Juru Bicara Fraksi PAN, Hairul Anwar menyampaikan, reses merupakan sarana komunikasi politik antara wakil rakyat dengan masyarakat sekaligus bentuk pertanggungjawaban moral kepada konstituen.
Menurutnya, dalam pelaksanaan reses Fraksi PAN banyak menerima aspirasi terkait kondisi infrastruktur yang masih memerlukan perhatian serius dari pemerintah daerah.
“Banyak jalan poros kabupaten yang rusak parah sehingga menghambat aktivitas ekonomi masyarakat dan membahayakan pengguna jalan. Karena itu kami berharap pemerintah daerah memprioritaskan perbaikan infrastruktur tersebut,” jelasnya.
Dia juga menyoroti buruknya sistem drainase di sejumlah titik yang menyebabkan genangan air saat musim hujan, seperti di Jalan Trunojoyo Desa Gedungan, Kecamatan Batuan. Selain itu, masyarakat juga mengeluhkan banyaknya penerangan jalan umum (PJU) yang rusak di beberapa kecamatan, serta kerusakan tangkis laut di wilayah pesisir yang berpotensi menimbulkan abrasi.
Sementara itu, Juru Bicara Fraksi PDI Perjuangan, Darul Hasyim Fath mengatakan, reses menjadi sarana penting untuk menjalin komunikasi dua arah antara DPRD dengan masyarakat.

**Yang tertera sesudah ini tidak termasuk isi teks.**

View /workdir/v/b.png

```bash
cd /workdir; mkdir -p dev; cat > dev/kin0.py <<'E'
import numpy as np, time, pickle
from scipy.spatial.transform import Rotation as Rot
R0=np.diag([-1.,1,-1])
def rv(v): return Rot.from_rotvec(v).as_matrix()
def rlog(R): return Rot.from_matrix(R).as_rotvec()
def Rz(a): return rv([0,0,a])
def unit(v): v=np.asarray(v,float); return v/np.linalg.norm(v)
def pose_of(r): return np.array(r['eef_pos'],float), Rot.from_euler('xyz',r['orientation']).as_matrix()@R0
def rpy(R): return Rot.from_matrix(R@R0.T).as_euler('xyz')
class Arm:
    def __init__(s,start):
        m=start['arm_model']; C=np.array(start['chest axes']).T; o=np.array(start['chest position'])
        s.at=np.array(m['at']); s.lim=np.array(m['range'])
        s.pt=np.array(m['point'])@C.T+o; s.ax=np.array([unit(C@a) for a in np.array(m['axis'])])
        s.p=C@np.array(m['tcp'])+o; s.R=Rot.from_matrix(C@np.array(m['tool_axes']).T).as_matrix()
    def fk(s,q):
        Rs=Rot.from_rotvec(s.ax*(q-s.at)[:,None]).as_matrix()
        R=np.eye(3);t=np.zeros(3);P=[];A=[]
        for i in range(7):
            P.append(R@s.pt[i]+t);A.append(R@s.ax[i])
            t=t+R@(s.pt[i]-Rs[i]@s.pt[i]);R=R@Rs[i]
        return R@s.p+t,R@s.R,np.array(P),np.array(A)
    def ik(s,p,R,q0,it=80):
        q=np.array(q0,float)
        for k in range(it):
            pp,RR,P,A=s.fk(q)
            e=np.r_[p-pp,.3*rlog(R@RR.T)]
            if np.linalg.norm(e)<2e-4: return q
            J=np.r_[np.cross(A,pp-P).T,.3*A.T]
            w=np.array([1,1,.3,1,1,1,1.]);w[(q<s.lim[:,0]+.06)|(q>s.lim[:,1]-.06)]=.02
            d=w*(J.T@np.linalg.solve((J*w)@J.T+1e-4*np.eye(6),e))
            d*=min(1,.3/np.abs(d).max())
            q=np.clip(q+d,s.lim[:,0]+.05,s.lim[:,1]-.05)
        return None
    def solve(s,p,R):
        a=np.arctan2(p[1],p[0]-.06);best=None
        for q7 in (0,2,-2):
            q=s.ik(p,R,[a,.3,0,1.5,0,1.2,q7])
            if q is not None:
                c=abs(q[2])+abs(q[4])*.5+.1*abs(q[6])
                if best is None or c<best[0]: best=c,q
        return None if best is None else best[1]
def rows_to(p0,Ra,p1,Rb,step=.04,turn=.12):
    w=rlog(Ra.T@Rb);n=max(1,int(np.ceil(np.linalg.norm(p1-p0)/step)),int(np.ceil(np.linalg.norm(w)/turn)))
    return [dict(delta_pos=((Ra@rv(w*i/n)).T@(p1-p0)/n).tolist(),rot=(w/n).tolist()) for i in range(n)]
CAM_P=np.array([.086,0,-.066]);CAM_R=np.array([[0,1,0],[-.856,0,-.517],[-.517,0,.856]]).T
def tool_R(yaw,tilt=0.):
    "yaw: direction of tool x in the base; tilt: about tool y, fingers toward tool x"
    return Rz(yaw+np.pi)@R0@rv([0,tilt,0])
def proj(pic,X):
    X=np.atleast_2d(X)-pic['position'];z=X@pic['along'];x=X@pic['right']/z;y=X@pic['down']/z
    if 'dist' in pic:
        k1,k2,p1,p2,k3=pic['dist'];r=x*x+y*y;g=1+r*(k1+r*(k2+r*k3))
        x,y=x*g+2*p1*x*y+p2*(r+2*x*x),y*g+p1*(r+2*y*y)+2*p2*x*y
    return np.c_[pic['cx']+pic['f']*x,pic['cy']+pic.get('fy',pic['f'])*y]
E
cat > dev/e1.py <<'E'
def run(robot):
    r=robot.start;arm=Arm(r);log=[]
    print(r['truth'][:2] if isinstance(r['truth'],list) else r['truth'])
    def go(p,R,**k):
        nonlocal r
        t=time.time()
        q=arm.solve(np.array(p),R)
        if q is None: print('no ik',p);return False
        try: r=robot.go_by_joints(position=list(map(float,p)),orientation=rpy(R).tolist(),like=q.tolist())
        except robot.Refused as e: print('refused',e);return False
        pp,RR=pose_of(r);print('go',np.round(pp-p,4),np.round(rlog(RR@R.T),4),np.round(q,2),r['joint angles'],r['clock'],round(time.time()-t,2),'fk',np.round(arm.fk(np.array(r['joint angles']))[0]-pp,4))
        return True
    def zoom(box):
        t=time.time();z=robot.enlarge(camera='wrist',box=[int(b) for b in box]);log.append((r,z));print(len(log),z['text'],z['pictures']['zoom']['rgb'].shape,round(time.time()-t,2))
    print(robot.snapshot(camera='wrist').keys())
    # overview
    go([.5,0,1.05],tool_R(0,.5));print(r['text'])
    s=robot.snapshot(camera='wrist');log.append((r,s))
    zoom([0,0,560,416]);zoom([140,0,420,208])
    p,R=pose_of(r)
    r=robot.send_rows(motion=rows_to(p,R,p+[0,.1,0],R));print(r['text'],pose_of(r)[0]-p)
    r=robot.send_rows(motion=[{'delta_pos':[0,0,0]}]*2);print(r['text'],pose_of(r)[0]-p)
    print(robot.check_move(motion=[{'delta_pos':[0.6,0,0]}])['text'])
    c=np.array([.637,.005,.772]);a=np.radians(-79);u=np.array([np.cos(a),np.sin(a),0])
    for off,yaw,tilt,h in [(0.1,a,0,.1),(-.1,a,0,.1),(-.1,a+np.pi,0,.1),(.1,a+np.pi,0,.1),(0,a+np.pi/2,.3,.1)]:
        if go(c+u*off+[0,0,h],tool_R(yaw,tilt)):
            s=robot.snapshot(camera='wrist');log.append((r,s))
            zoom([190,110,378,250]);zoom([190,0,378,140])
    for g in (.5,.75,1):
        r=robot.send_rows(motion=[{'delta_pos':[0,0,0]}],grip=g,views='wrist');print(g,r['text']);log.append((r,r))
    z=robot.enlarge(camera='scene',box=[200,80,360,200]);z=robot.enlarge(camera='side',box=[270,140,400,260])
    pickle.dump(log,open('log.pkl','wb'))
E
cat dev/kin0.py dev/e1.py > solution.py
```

Menurutnya, hasil reses menunjukkan bahwa masyarakat masih menempatkan kebutuhan dasar sebagai prioritas pembangunan daerah.
“Persoalan infrastruktur seperti jalan, drainase, jembatan, serta sarana air bersih masih menjadi keluhan utama masyarakat karena berdampak langsung terhadap mobilitas dan aktivitas ekonomi,” ungkapnya.
Selain itu, masyarakat juga menyoroti persoalan pendidikan, kesehatan, pertanian, dan pemberdayaan UMKM. Warga berharap adanya peningkatan fasilitas sekolah, bantuan beasiswa bagi siswa kurang mampu, peningkatan pelayanan kesehatan hingga ke wilayah terpencil, serta dukungan permodalan dan pelatihan bagi pelaku usaha kecil.
Di lain sisi, Juru Bicara Fraksi Partai Demokrat, Ahmad Jazuli menjelaskan, kegiatan reses merupakan bagian dari fungsi representasi anggota DPRD untuk mendengar langsung persoalan yang dihadapi masyarakat.
Dalam laporan resesnya, Fraksi Demokrat menyoroti sejumlah persoalan seperti kerusakan jalan penghubung antar desa, kebutuhan penerangan jalan umum, pembangunan drainase, akses air bersih di wilayah kepulauan, hingga kebutuhan sarana pertanian dan jalan usaha tani.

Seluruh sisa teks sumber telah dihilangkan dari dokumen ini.